3. The method according to claim 2, wherein the testicular tissue comprises fragments from 2 to 50, 3 to 40, 4 to 30, or 5 to 20 seminiferous tubules.

4. The method according to claim 2, wherein the tubules and/or fragments are obtained through mechanical separation or enzymatic separation of seminiferous tubules.

5. The method according to claim 2, wherein the fragments of seminiferous tubules have a length between about 1 mm and about 5 mm.

6. The method according to claim 1, wherein the testicular tissue further comprises Leydig cells.

7. The method according to claim 1, wherein cells selected from the group consisting of germ cells, Sertoli cells, peritubular cells and mixtures thereof, are added to the testicular tissue.

8. The method according to claim 1, wherein the volume of the cavity or the volume of testicular tissue is from about 1 to about 100 mm.sup.3, from about 0.5 to about 150 mm.sup.3, or from about 1 to about 30 mm.sup.3.

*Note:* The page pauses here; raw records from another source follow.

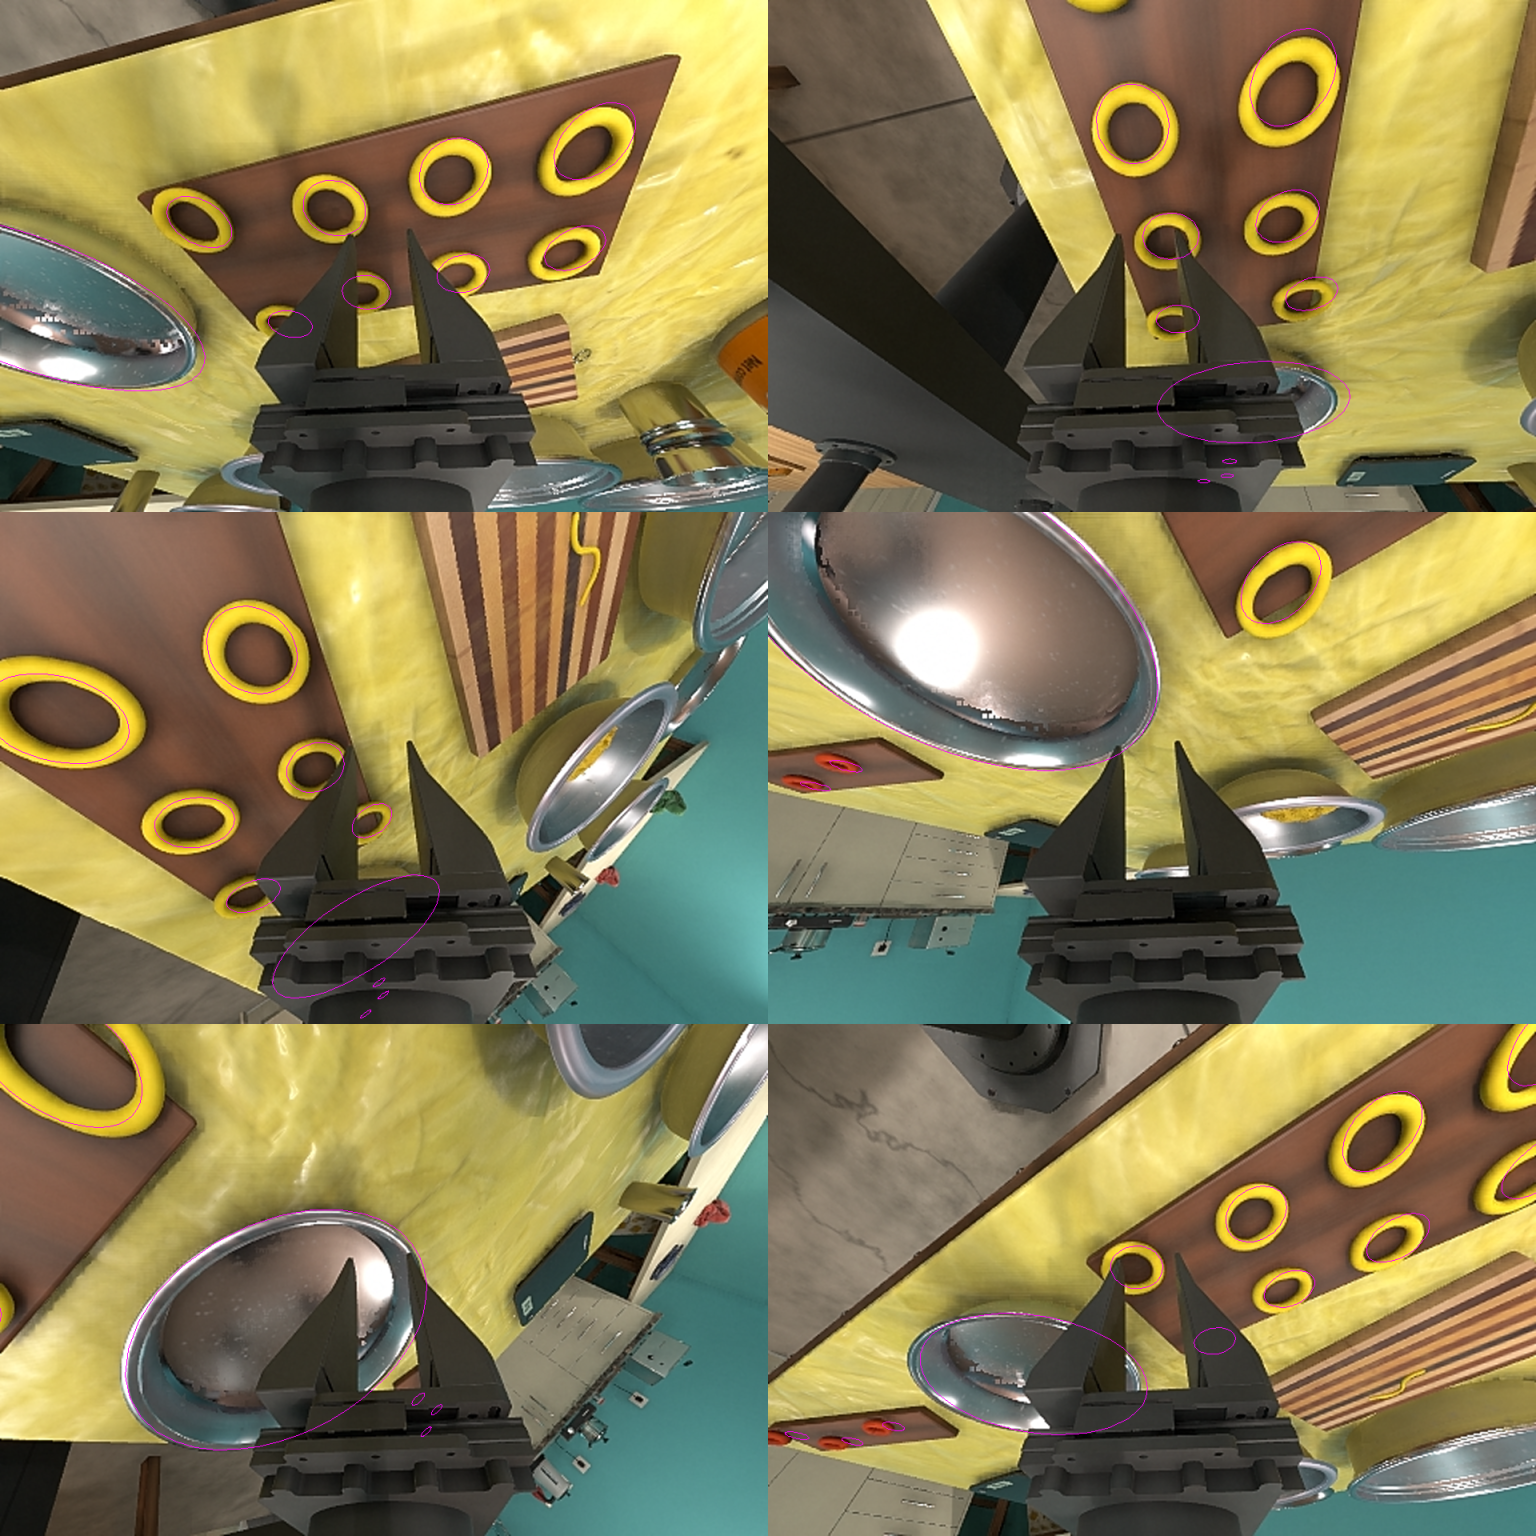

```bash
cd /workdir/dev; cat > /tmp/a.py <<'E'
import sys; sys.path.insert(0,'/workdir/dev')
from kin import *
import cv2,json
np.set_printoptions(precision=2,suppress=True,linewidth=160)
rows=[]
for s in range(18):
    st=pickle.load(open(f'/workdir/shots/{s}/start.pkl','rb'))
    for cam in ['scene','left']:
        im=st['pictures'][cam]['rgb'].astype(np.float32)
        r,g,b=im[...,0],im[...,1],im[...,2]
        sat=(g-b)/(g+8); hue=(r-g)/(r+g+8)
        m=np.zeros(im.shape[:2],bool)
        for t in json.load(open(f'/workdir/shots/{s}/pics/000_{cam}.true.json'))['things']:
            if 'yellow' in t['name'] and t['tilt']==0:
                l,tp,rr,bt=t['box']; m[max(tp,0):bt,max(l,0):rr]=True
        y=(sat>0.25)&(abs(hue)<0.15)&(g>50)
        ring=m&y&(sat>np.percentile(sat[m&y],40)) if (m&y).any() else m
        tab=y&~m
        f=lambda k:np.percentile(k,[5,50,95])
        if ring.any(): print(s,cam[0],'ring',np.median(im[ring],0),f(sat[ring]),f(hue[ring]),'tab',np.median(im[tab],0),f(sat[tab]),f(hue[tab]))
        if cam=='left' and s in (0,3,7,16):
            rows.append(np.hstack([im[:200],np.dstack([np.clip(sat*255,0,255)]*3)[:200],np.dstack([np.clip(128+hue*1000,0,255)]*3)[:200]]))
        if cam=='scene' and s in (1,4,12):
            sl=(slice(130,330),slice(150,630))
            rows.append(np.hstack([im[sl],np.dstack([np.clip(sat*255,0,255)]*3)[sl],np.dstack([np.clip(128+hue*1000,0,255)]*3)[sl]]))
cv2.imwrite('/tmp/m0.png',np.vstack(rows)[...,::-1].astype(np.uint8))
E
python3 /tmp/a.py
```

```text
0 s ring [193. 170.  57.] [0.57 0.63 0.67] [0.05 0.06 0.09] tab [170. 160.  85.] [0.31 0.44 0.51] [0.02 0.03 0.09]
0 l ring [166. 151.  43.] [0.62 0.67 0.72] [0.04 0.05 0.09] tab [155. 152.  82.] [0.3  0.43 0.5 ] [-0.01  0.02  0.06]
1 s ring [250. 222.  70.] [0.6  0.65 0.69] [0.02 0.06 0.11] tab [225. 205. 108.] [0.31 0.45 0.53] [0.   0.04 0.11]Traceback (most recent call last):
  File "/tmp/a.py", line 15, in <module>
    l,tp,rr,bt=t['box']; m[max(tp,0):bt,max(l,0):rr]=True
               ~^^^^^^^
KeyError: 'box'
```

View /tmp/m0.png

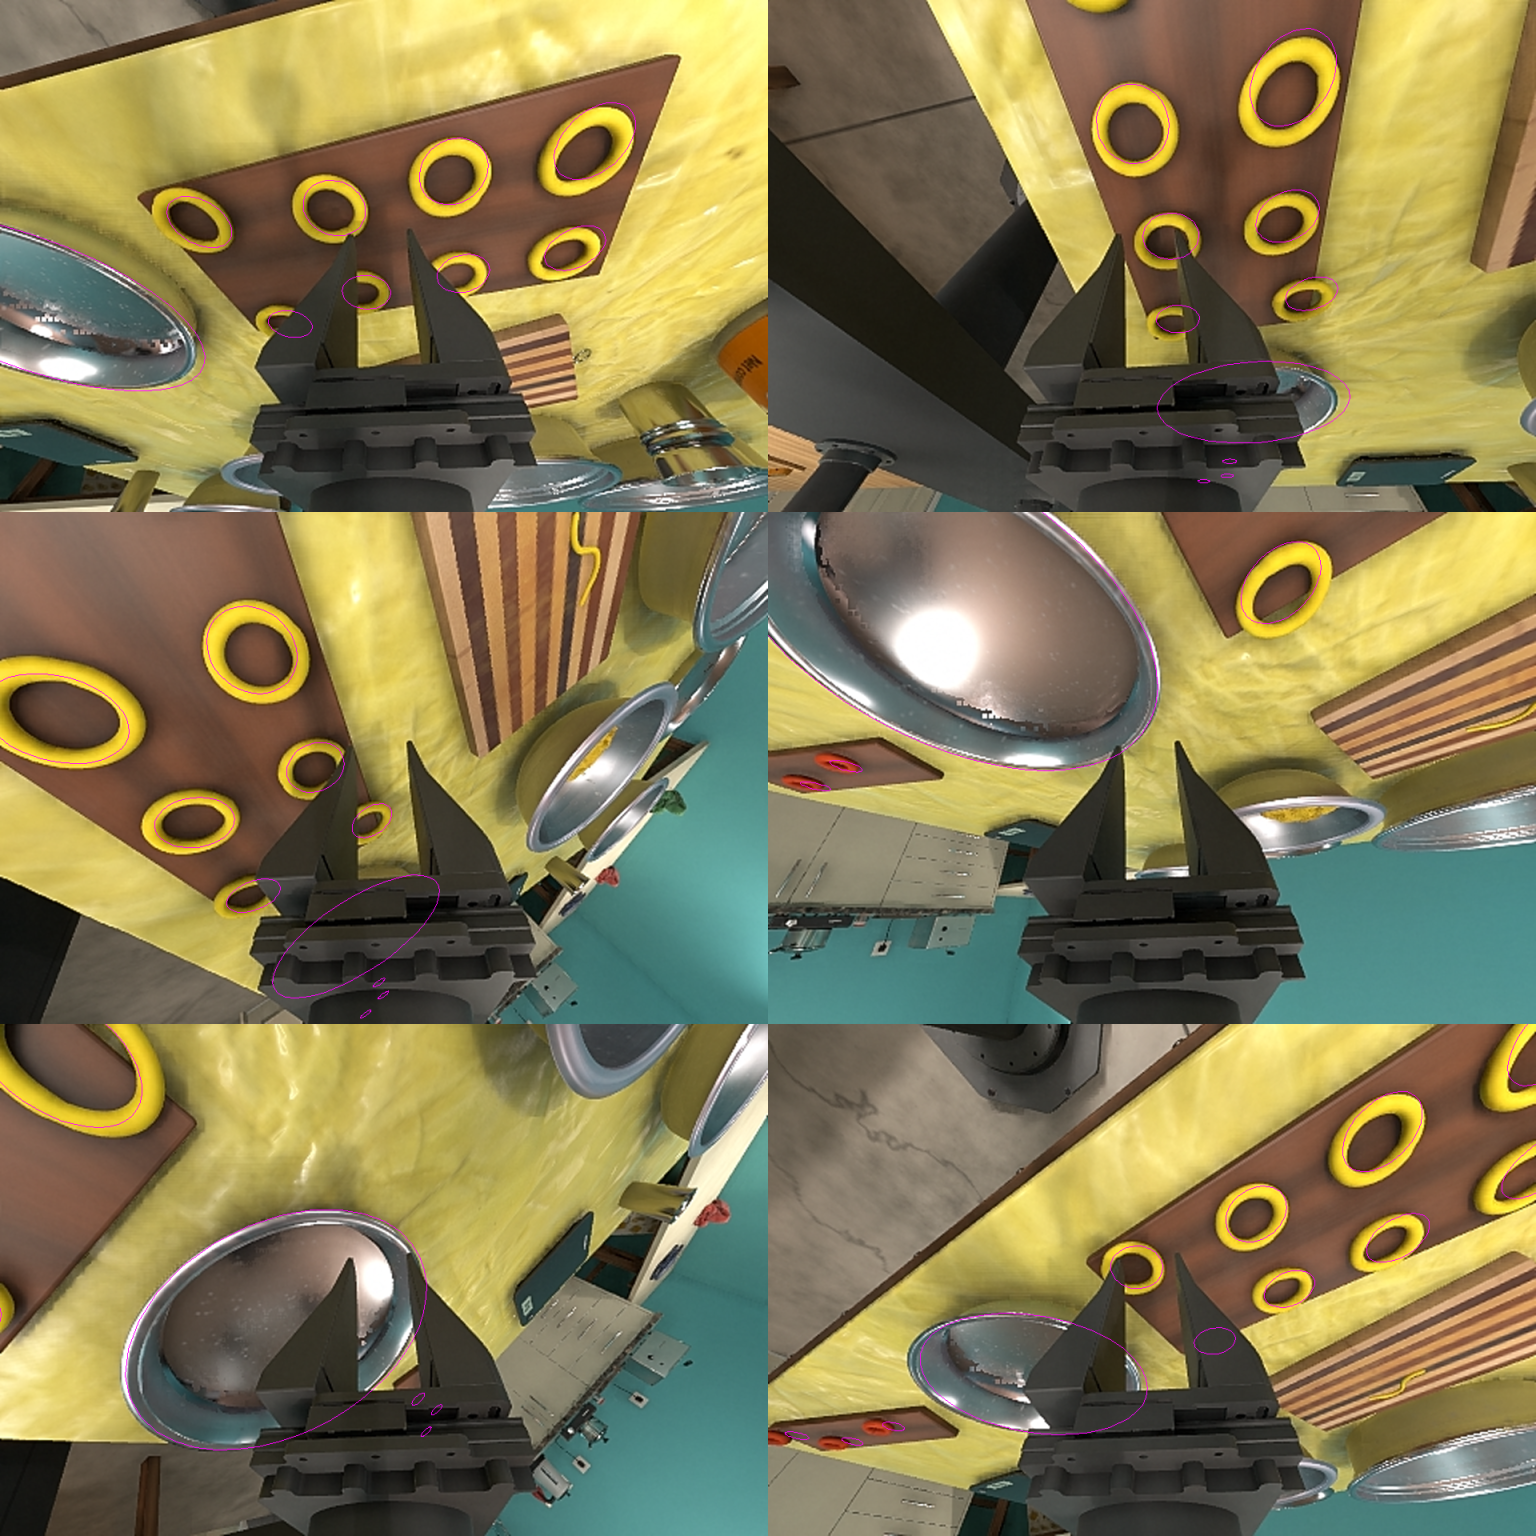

9. The method according to claim 1, wherein the testicular tissue is obtained from a subject selected from the group consisting of: a healthy prepubertal or postpubertal patient about to undergo a gonado-toxic treatment or surgery; a postpubertal patient who does not produce spermatozoa due to genetic or acquired non-obstrusive azoospermia, bilateral chryptorchidism during childhood or severe sickle cell disease; a prepubertal patient having bilateral chryptorchidism or severe sickle cell disease; endangered species; a horse, a camel, a dromedary or a pet; and livestock.

10. The method according to claim 1, wherein the biomaterial comprises collagen.

11. The method according to claim 1, wherein the biomaterial comprises a natural polysaccharide selected from the group consisting of chitosan, hyaluronic acid, alginate, pectin and a modified natural polysaccharide, and wherein said natural polysaccharide is used alone or in a mixture.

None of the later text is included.